Wednesday, June 8, 2011

Three Page Bills In The Modern World

Herman Cain recently promised Republican primary voters that he wouldn't sign any bill longer than three pages. Jonathan Bernstein points out that this would in practice lead to more power for bureaucrats. My thought is just that this kind of thing shows the inability of the Republican base to understand the modern world.

I like the modern world a lot. It lets me be a philosophy professor and use Wikipedia and not die of cholera. I know that the ability of the modern world to make all this stuff work out depends on a whole bunch of institutions -- publicly subsidized education, telecommunications networks, public sanitation, and a financial system behind it all -- working properly. These are complex institutions, and there are plenty of ways that they could fail. While markets have their place in making sure many institutions operate in a socially beneficial way, there are lots of ways markets could fail, and then we need government to regulate. Properly regulating complicated things that could break down in many ways requires long bills. As Steve Benen writes, "That’s to be expected. We live in an advanced 21st-century superpower, and legislation often deals with complex issues."

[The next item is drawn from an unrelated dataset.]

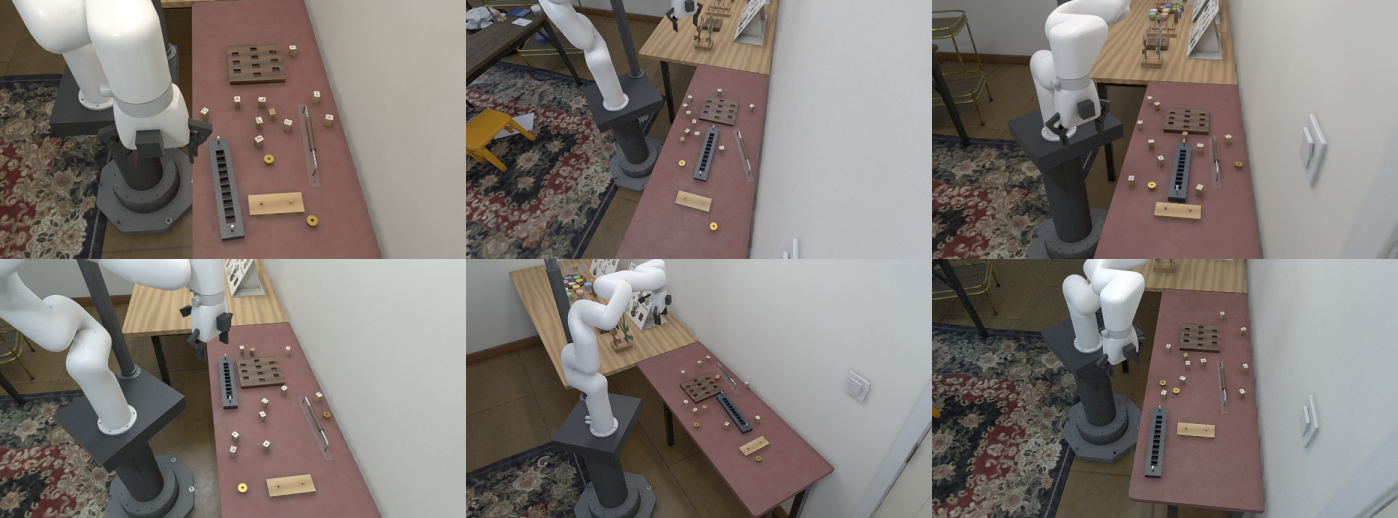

I think a lot of ordinary Republicans don't share this basic picture of how the modern world operates. You get Sue Lowden talking about the good old days when you paid your doctor with chickens. There's less appreciation of the importance and complexity of modern institutions, and thus of the importance of government in carefully managing them. Since they don't see the problems that big government with long bills is meant to solve, the whole enterprise looks unnecessary -- and suspicious. It could all be giveaways to interest groups (which does happen a lot). Or death panels for grandma (which doesn't).

Democrats generally agree that government has an importance place in making sure other modern institutions don't fail. That of course requires that government doesn't fail, and we recognize myriad ways in which that could happen. Falling under the control of wealth and prejudice are among the ways to which we're the most sensitized. Keeping the modern world from chewing itself up requires constant vigilance from public-spirited people -- and long bills with complicated solutions to complicated problems.

1 comment:

yoyo said...

It is not just governments/beaurocrats. When corporations want to work together, they have their legal departments work all a bunch of contingencies and put them down in writing. Those contracts are a lot longer than 3 pages, too. So is, frex, the wikipaedia page on pokemons. Conservatives don't understand that the world is complex.